Evan double-majored in Asian-American Studies and business at San Francisco State, where he later returned to get an MBA. By 2007, he began to wonder why San Francisco didn’t have a thriving street food scene. By 2009, when Twitter and other social media platforms were suddenly a force, Evan saw street food as a national phenomenon. “I knew it was time for SF to start its own movement,” Evan says. “And I knew the city would embrace food trucks and street food because I feel like this is the culinary melting pot of the world.” Sure that Filipino food captured something unique about the culture of San Francisco, Evan called his old friend Gil Payumo with the idea to start Señor Sisig.

 

Photo by: Maren Caruso

Photo by: Maren Caruso

CHEF Gil Payumo

Gil Payumo was born in San Francisco and grew up in Daly City. On weekends and after school, he worked at his family’s small, neighborhood grocery store, selling phone cards and plane tickets to the Philippines, Filipino desserts and special holiday dishes. “That was a big part of my upbringing,” Gil says, “being an entrepreneur, having that work ethic.”

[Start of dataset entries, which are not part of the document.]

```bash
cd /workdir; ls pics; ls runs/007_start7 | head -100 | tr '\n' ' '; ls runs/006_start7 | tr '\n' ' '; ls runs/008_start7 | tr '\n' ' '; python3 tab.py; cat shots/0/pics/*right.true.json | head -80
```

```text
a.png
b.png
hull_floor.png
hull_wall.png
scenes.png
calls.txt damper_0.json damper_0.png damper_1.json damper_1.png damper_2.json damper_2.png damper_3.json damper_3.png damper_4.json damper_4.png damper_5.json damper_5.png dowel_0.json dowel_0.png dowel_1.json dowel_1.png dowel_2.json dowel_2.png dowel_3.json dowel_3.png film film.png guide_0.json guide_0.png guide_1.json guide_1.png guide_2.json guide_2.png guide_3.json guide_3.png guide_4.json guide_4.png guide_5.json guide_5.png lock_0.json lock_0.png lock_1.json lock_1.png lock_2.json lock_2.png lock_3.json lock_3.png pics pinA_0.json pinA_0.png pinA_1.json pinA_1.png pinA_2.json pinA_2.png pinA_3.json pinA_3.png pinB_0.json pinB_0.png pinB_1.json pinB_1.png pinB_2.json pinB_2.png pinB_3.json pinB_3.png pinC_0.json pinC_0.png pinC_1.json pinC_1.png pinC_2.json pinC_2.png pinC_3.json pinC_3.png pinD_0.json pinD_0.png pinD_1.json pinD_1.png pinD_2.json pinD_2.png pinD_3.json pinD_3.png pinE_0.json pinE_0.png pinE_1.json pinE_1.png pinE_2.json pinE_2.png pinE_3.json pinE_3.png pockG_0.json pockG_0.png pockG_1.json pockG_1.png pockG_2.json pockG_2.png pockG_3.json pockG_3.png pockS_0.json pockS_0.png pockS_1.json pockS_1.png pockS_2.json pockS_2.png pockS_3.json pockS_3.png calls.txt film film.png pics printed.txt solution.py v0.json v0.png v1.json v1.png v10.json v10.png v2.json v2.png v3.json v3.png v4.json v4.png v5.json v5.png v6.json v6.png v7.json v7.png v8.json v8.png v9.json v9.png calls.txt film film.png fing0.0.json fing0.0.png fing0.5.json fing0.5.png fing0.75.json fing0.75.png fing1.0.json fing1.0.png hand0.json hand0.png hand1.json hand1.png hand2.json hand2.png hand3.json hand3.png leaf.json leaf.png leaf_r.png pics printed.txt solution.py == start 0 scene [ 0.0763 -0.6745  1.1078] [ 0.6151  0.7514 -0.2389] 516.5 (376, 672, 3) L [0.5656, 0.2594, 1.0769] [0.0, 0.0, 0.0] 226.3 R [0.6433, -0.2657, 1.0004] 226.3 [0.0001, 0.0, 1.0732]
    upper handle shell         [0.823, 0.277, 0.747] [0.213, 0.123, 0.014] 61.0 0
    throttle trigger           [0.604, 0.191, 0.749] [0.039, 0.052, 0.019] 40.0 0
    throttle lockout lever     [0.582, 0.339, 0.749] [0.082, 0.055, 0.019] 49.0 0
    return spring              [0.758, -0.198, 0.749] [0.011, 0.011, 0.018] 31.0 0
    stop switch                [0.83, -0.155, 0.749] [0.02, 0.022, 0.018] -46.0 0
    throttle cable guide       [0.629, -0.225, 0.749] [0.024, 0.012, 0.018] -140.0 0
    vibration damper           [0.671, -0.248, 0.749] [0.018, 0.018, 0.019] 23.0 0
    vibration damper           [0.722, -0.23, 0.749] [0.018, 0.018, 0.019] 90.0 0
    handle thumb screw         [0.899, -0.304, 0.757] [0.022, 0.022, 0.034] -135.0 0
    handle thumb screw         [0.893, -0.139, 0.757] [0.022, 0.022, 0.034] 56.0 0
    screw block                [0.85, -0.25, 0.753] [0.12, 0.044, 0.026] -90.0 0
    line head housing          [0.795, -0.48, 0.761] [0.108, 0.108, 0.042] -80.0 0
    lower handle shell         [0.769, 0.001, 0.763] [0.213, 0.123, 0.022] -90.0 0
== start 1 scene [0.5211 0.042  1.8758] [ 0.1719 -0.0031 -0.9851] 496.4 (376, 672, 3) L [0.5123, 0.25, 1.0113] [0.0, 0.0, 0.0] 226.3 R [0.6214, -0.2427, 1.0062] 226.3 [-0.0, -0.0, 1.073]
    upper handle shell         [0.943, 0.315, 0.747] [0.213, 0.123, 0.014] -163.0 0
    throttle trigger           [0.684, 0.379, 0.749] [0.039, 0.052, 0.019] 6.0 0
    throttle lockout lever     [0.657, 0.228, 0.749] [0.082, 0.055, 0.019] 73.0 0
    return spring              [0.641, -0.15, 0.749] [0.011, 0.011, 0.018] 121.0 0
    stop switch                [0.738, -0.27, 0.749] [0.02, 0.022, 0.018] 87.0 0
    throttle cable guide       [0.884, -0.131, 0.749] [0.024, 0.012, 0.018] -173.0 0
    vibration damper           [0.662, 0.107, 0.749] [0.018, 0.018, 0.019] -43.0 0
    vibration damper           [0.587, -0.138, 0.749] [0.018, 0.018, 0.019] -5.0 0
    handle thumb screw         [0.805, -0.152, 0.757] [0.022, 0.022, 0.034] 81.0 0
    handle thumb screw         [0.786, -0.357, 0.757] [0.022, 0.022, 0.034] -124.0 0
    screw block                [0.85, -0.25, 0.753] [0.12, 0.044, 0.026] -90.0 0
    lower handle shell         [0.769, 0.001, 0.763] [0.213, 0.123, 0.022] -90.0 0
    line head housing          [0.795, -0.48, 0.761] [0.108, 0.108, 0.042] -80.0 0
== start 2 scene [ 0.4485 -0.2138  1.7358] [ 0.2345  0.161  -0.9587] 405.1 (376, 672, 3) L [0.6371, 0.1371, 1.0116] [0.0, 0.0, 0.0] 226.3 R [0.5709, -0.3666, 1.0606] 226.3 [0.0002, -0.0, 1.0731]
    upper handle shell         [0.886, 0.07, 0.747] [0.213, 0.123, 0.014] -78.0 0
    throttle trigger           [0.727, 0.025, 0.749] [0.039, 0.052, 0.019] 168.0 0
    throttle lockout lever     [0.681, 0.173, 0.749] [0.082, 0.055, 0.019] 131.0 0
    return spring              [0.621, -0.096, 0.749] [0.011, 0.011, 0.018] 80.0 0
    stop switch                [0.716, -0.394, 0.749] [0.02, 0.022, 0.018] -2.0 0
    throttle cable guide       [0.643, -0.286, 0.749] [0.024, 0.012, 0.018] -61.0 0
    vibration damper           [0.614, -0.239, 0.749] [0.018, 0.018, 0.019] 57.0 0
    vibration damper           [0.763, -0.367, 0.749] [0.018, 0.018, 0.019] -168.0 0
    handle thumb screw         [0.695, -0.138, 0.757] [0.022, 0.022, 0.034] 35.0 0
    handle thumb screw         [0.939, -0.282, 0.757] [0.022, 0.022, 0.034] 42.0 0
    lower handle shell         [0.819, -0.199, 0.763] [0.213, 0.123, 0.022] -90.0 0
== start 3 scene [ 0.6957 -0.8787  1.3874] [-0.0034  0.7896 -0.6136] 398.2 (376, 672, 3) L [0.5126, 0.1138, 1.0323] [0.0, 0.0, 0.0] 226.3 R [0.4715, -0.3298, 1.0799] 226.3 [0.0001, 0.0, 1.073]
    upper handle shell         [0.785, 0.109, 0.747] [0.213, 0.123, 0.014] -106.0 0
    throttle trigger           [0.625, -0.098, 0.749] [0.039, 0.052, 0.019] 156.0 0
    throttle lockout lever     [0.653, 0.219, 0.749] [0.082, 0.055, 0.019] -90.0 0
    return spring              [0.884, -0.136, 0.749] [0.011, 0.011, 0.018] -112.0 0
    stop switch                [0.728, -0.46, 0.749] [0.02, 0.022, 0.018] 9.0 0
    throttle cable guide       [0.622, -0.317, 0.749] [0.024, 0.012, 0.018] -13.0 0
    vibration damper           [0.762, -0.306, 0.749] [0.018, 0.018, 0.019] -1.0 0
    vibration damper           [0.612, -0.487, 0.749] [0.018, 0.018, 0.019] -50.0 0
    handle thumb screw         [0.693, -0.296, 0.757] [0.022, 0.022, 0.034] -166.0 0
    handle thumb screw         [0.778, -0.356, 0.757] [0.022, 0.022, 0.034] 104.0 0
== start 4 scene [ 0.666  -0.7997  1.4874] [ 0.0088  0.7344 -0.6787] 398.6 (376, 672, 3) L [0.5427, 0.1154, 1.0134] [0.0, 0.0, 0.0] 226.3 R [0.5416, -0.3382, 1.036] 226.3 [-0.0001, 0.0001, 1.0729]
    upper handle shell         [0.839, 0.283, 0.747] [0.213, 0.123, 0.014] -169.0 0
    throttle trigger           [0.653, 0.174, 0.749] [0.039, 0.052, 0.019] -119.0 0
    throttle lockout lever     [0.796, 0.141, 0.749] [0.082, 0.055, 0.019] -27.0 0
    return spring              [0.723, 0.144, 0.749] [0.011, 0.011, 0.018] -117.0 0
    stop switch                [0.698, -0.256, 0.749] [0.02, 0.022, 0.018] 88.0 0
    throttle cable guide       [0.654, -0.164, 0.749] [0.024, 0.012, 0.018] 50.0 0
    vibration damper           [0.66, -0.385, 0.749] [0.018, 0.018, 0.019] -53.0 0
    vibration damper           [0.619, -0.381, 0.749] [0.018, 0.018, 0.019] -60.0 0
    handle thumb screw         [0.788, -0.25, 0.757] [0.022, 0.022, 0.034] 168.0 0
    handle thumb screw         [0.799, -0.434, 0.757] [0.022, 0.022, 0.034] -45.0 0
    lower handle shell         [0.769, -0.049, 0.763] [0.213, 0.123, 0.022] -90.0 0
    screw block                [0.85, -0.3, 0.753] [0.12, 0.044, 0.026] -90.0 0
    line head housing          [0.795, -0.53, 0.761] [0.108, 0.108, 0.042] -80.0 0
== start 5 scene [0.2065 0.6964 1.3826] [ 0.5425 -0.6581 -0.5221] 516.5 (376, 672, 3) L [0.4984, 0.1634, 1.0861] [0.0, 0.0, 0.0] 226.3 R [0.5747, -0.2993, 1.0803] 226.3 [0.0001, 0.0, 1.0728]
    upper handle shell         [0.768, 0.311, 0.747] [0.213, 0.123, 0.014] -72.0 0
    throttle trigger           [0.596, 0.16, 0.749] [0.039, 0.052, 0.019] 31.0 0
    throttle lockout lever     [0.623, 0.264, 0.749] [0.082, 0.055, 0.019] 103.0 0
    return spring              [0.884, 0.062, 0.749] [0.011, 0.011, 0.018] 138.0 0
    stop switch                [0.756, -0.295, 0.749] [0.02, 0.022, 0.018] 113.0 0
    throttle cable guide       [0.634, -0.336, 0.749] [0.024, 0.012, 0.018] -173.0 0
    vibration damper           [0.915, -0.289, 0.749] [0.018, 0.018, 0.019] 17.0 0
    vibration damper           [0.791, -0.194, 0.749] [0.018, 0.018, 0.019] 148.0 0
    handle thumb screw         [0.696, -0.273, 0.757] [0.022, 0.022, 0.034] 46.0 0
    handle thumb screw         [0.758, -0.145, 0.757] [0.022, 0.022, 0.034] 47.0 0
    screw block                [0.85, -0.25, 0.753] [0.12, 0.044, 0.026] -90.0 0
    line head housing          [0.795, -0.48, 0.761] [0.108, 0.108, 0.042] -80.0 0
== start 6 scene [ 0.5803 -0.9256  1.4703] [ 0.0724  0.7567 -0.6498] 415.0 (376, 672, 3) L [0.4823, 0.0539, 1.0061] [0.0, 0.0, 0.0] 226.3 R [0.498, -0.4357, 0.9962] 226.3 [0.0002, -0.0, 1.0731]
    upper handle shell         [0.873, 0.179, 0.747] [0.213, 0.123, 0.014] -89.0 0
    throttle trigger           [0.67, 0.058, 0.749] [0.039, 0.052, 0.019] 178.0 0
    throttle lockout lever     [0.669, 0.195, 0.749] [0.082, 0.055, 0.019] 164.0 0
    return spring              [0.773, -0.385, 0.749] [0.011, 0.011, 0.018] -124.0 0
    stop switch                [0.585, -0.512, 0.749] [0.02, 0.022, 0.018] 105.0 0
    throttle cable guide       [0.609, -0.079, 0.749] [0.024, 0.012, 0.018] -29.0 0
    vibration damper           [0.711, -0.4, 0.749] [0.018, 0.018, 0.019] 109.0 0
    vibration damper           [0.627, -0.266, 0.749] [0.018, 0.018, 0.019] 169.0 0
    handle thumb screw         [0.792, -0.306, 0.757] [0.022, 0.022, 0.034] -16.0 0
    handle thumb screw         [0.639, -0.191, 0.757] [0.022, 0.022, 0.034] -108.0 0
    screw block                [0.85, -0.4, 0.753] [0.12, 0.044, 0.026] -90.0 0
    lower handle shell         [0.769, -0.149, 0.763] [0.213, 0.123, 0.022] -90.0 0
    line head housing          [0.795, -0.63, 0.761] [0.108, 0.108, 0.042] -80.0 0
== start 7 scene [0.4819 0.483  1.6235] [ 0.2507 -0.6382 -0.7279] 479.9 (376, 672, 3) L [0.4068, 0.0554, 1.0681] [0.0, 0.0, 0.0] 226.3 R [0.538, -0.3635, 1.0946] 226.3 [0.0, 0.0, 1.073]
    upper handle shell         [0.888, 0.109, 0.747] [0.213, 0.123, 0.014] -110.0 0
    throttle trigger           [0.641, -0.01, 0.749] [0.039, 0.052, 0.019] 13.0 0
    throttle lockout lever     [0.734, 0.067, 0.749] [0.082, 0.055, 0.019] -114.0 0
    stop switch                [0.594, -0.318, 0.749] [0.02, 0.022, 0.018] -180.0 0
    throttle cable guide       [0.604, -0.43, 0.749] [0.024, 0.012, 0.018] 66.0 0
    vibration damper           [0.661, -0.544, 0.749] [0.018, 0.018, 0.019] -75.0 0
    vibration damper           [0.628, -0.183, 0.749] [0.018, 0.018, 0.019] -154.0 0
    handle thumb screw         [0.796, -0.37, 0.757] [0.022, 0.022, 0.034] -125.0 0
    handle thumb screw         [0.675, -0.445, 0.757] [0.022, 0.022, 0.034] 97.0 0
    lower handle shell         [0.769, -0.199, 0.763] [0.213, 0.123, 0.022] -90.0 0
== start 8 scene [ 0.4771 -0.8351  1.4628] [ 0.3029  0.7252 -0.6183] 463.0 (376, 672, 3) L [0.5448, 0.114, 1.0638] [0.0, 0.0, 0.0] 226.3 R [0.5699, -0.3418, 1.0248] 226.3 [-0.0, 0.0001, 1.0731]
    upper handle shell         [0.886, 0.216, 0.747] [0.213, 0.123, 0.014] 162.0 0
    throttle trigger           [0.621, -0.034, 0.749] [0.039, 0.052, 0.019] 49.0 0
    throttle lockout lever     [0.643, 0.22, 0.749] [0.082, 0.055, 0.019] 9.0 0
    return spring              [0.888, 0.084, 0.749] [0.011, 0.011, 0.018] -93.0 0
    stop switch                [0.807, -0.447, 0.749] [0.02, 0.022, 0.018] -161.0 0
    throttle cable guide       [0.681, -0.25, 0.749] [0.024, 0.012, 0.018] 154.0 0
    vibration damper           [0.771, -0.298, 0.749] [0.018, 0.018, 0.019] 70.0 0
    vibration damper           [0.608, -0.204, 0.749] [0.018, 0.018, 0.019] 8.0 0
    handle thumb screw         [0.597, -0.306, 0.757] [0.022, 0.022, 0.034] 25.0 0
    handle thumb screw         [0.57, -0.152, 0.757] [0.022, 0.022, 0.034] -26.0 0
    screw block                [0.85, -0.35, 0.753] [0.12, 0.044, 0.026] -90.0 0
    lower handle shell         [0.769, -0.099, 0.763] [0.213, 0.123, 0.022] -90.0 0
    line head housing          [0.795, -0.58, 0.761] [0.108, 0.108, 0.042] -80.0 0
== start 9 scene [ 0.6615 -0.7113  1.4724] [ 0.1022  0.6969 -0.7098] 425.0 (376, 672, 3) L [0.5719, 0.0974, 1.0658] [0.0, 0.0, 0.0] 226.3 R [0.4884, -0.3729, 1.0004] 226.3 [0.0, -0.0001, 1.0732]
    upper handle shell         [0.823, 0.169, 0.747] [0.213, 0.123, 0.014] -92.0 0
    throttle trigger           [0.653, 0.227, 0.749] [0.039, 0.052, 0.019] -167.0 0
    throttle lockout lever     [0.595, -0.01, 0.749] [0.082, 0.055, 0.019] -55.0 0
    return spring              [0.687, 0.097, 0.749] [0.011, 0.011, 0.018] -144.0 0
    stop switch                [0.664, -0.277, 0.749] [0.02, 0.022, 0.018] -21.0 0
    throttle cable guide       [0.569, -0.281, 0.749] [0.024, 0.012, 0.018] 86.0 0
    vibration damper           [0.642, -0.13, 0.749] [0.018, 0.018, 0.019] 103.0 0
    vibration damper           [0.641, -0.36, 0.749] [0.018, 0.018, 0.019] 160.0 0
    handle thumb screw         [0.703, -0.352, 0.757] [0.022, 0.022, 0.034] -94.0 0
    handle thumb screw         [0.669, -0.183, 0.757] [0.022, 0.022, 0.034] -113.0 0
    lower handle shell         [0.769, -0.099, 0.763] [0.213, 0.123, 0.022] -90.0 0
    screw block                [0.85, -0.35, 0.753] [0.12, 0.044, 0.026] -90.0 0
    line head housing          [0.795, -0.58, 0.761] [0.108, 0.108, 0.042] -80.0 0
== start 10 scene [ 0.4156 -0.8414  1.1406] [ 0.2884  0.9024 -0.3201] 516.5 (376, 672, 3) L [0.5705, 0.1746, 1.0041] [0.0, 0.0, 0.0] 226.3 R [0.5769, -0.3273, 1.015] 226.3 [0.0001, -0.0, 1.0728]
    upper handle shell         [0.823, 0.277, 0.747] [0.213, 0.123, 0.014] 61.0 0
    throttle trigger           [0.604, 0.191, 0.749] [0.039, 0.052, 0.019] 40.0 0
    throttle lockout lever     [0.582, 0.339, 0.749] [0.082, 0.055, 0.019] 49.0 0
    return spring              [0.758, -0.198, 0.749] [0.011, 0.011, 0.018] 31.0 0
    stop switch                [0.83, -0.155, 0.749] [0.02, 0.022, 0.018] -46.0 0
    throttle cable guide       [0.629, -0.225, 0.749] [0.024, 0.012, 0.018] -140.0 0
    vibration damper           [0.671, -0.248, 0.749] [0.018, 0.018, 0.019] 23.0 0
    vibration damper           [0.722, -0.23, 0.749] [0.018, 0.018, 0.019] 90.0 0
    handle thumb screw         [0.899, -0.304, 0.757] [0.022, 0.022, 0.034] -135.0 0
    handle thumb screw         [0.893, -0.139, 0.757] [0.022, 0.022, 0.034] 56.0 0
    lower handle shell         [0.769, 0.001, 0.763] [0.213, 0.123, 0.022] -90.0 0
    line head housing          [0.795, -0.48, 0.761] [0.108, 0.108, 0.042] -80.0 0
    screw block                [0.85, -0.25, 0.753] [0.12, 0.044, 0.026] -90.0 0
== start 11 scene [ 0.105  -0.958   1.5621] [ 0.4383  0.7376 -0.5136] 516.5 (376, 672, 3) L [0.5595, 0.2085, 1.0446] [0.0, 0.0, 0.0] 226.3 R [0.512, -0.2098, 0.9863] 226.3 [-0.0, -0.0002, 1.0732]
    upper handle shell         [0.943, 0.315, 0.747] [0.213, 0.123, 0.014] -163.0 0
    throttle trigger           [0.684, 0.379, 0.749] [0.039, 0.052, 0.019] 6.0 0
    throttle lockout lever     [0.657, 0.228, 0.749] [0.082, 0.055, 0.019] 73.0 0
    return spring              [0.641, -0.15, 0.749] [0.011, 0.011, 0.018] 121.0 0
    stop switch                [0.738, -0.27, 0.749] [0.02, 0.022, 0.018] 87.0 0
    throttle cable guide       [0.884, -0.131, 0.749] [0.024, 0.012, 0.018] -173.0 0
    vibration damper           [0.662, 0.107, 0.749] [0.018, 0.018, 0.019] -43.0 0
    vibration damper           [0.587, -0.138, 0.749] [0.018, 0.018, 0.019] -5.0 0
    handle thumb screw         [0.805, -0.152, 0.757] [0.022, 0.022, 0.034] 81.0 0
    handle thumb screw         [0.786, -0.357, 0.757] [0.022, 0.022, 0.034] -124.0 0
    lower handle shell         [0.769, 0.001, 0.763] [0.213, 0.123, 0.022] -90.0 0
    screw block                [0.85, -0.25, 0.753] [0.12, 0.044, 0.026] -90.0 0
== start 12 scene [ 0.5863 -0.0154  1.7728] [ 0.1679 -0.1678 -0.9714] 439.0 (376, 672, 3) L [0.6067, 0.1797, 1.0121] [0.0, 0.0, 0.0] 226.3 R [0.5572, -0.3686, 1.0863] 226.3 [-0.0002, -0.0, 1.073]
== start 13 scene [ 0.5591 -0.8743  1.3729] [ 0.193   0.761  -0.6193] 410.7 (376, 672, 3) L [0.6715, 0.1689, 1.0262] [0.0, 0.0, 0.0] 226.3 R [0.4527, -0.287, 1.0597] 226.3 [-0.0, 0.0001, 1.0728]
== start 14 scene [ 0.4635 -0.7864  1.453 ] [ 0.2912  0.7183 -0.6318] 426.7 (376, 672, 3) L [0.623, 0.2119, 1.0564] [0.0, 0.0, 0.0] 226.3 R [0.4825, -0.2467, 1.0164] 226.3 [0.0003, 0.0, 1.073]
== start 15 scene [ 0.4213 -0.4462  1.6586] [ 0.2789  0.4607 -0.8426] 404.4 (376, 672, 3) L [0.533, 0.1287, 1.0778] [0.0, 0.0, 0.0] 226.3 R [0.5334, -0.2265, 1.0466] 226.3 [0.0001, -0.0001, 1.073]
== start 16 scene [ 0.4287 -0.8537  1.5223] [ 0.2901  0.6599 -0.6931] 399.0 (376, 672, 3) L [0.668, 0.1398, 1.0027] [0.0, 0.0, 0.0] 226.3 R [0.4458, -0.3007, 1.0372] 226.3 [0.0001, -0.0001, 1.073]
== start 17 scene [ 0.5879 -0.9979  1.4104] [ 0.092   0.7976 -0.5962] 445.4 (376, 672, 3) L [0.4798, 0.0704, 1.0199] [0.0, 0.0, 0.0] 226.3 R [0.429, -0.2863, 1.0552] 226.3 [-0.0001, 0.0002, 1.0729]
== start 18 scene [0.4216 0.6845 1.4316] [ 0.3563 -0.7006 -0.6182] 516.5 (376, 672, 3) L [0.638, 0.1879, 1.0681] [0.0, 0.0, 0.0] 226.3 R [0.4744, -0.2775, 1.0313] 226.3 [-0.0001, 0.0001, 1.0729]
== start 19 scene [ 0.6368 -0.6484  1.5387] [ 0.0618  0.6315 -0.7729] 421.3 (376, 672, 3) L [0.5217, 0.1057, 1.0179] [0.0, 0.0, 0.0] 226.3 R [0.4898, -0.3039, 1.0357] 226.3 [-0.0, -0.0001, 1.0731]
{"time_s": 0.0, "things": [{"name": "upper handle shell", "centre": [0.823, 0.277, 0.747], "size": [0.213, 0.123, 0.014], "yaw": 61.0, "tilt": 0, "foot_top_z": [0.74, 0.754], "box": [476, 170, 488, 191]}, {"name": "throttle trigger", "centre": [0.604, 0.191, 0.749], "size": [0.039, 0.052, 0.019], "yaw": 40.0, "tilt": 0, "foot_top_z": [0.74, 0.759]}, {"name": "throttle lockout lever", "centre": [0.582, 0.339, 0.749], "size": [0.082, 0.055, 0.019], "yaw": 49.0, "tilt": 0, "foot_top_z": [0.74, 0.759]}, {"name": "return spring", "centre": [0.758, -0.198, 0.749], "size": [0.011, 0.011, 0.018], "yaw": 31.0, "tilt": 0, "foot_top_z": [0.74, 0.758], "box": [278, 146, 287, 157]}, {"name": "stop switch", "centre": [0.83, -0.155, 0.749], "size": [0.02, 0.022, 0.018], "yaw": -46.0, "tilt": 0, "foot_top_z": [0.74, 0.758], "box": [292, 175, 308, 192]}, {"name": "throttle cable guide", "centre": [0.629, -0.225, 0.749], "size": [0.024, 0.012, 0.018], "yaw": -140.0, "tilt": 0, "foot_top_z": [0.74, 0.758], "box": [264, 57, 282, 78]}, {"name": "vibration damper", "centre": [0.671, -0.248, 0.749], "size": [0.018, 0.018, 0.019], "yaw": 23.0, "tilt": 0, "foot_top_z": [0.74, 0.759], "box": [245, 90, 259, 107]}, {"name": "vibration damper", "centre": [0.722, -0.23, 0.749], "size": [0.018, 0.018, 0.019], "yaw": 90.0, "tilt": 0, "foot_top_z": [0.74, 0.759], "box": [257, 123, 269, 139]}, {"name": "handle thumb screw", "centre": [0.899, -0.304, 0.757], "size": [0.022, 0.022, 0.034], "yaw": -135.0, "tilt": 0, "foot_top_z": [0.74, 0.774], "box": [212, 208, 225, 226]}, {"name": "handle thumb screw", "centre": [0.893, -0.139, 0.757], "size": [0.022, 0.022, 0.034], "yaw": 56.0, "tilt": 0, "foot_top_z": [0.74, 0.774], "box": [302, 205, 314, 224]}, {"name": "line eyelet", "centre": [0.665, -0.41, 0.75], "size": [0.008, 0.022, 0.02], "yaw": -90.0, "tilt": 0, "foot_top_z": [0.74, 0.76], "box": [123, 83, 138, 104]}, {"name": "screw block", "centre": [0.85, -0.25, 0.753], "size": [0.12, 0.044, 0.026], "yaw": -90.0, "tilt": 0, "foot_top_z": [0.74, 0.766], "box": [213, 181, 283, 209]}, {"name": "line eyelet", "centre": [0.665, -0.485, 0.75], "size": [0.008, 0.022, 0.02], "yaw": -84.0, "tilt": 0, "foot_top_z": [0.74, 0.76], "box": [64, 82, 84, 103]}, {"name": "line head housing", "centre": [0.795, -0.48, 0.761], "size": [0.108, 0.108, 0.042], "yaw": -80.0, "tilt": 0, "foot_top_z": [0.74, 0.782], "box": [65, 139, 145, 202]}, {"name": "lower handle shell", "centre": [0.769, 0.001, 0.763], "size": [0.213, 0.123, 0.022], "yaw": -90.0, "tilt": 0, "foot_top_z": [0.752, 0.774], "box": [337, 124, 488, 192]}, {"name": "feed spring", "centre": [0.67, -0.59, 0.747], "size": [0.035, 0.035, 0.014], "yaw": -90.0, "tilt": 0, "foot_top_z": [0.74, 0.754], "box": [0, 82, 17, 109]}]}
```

At parties, Gil’s father was famous for one thing: his special take on sisig. “It was labor intensive,” Gil says, “marinating the pork shoulder, and grilling it, and chopping it—I was always part of that in the kitchen with my dad.” When there were leftovers, Gil, who loved Mexican food, would make sisig quesadillas or sisig tacos.

After studying computers and realizing he had no passion for them, Gil turned to cooking—something, he says, that felt like life. He enrolled at the California Culinary Academy in San Francisco in 2003. After graduating, Gil cooked in hotels, working in restaurants kitchens, learning banquets.

But Gil felt a growing urge to start a business of his own, and when high-school buddy Evan Kidera asked if he wanted to buy a truck and be part of San Francisco’s new street food movement, Gil knew right away what he’d make: a slightly spicier version of his dad’s sisig. “Sometimes you don’t realize how the culture changes until you step back,” Gil says “As for me being Filipino, I think the movement has quadrupled through the years that Señor Sisig has been around. Filipino food—Filipino culture—is breaking barriers. It’s okay to mix another type of food, like Mexican or Korean, with Filipino. It’s okay to fuse things together, not everything has to be 100 percent traditional. These days everything is new, and food is evolving.”